MRCB, in which the EPF has 36.2% equity interest, is among the country’s major developers and also has a relatively large construction arm. It controls KL Sentral, the transit-oriented development and rail transport hub in Kuala Lumpur.

According to its FY2020 annual report, MRCB has an urban land bank of 323 acres, pegged at a gross development value of RM32 billion, and an external client construction order book of more than RM21.7 billion.

For its six months ended June this year, the company suffered a net loss of RM27.21 million from RM452.46 million in revenue.
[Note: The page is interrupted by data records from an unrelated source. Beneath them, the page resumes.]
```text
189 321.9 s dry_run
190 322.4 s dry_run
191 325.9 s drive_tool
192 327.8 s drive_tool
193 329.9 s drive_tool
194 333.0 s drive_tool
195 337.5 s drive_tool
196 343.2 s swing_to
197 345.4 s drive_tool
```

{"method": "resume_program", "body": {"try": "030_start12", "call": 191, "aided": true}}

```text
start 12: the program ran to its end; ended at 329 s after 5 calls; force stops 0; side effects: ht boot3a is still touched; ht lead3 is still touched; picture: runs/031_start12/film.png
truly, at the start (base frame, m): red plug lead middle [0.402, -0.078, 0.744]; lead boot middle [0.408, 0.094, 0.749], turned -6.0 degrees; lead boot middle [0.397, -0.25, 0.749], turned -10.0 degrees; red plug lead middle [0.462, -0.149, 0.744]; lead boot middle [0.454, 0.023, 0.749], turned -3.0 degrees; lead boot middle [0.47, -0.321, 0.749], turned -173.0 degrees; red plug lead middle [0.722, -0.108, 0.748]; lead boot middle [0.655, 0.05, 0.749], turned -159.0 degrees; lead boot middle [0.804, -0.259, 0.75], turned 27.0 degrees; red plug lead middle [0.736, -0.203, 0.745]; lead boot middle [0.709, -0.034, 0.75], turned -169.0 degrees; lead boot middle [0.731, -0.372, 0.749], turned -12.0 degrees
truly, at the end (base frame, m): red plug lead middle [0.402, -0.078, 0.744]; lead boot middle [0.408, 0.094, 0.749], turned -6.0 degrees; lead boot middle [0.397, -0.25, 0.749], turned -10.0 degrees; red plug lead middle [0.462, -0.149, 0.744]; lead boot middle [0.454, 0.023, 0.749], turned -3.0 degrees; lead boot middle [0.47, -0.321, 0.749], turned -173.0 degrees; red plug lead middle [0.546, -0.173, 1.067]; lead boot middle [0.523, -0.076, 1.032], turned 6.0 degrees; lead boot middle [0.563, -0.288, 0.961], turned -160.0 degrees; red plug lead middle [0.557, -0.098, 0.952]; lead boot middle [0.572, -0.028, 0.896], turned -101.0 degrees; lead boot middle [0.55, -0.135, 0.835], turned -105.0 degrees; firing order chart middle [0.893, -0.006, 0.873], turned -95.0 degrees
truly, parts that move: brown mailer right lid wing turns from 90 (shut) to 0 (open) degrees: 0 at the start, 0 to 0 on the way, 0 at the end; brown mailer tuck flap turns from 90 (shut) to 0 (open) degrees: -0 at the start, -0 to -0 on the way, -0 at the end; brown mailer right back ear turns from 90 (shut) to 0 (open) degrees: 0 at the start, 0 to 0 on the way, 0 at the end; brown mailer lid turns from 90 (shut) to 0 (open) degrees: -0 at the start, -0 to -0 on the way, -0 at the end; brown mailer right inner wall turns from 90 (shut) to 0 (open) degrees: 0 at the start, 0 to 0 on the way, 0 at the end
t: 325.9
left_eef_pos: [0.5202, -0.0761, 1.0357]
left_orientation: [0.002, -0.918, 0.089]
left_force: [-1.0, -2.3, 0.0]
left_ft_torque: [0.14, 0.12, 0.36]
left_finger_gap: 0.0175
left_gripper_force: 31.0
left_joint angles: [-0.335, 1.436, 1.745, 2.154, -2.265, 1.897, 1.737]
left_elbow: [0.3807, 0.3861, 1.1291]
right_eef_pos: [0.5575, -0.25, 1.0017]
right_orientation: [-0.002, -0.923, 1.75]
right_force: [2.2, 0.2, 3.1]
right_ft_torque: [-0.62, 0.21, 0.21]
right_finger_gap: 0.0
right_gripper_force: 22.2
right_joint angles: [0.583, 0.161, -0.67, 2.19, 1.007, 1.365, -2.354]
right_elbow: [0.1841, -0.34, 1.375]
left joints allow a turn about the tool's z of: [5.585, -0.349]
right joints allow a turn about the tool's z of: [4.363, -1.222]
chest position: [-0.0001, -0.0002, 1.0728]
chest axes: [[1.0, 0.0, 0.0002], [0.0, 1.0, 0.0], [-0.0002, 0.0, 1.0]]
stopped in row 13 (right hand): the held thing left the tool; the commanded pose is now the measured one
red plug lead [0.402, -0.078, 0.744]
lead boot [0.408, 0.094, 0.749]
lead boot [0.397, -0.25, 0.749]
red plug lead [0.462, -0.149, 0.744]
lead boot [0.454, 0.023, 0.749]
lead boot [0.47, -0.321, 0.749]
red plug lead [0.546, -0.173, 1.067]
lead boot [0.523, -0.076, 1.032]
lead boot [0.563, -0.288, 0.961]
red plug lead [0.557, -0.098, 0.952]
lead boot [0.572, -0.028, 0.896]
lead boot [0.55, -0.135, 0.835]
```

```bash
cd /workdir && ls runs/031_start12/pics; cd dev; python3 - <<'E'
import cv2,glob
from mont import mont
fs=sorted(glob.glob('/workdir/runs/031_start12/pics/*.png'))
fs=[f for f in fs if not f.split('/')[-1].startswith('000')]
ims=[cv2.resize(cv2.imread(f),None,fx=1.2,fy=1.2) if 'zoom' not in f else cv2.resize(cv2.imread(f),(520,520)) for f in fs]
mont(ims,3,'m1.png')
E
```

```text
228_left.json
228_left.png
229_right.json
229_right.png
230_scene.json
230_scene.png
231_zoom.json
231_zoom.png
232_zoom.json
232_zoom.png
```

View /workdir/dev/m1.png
For the corresponding period a year ago, it had a net loss of RM204.81 million from RM592.93 million in sales.

As at end-June, the company had deposits, cash and bank balances of RM426.13 million, long-term borrowings of RM1.23 billion and short-term debt commitments of RM710.37 million. At the end of the period in review, MRCB had retained earnings of RM115.34 million.

At its close of 38.5 sen last Friday, MRCB’s market capitalisation amounted to RM1.72 billion.